Mbanga étant une ville de transit, on a une grosse crainte par rapport à la situation géographique et démographique de la ville, qui a pris un sacré coup avec l’afflux des déplacés de la crise dans le Nord-ouest et le Sud-ouest. Mais compte tenu des mesures qui ont été prises au niveau national, il y a une lueur d’espoir.

L’espoir réside dans le fait qu’il faille d’abord appliquer les mesures de l’OMS. Des mesures qui sont d’abord individuelles. Nous, personnel de santé, sommes pour le moment des accompagnateurs. Notre rôle c’est d’expliquer la conduite à tenir pour éviter la maladie.

Malheureusement dans la communauté, il y a une espèce de déni de la maladie qui a pignon sur rue. Des comportements qui rappellent la négligence observée lors de la survenue du VIH/Sida où des gens avaient de la réticence à enfiler les préservatifs. Pour ce qui est de l’infection à coronavirus, certains croient encore que c’est une maladie qui touche et tue essentiellement les blancs. C’est là tout le challenge pour nous.

Une des dernières mesures que nous avons prises au niveau de l’hôpital, c’est de mettre sur pied une équipe de veille. Vous avez un médecin qui entretient les usagers sur les contours de la pathologie sur PowerPoint, par groupe de cinq ou de dix. Des séances d’explication aux usagers qui font suite à la mise à niveau de tout le personnel de santé.

L’occasion faisant le larron, j’invite les médias à assurer plus que par le passé le relais de la sensibilisation. Car par le passé comme ce fût le cas au sujet du choléra, on a laissé croire que le choléra était une affaire de l’hôpital. Que non ! Le choléra c’est l’affaire de la maison et de l’école primaire.
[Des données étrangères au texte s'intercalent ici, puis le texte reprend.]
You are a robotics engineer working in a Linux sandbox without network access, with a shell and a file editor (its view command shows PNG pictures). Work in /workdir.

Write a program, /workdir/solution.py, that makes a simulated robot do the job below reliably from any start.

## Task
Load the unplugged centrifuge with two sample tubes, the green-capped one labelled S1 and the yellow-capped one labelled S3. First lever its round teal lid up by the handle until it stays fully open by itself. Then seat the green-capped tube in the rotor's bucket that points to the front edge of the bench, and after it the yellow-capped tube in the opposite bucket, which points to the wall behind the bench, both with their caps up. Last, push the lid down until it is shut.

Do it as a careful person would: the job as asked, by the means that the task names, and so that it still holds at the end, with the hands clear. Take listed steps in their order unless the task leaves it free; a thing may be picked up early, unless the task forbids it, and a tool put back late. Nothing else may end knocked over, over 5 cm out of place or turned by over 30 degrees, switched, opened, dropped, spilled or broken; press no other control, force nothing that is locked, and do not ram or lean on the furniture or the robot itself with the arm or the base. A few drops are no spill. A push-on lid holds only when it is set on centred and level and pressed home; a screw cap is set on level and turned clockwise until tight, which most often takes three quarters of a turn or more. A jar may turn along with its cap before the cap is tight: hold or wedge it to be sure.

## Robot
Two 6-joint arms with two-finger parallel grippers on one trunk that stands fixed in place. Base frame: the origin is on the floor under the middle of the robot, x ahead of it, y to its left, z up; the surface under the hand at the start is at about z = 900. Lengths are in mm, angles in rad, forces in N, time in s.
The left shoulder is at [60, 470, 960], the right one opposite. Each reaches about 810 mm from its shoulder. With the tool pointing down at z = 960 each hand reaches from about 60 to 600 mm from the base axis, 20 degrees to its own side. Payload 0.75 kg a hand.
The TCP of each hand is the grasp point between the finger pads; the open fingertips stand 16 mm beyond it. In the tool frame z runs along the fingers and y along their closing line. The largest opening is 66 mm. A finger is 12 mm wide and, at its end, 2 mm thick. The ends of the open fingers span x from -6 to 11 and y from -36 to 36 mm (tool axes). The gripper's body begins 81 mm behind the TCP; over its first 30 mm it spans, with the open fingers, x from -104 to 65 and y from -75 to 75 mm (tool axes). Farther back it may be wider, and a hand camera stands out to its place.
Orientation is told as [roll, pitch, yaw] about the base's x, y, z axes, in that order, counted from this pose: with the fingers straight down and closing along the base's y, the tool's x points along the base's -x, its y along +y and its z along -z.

Malheureusement, tout le monde renvoie tout au secteur santé. C’est pourquoi nous sommes épuisés et stressés. Et pour couronner le tout, nous sommes méprisés. Malgré tout, ceux qui sont convaincus du choix du métier que nous avons fait se donnent entièrement nonobstant nos maigres salaires.

Nous sollicitons un appui conséquent de la part des pouvoirs publics. Car le personnel médical mérite d’être protégé. Etant les premiers exposés, ils doivent être pris en compte. Au nom du courage et du sacrifice dont il fait montre, le personnel de santé mérite amplement le respect qui est dû à ce corps de métier, comme c’est le cas sous d’autres cieux, plus ou moins lotis financièrement que le Cameroun.

L’actualité aidant, il faut le rappeler pour le souligner, en France, le président de la République a pris l’engagement qu’après la crise du coronavirus, le médecin ne sera plus pareil en termes de valeur, d’avoir et de vie.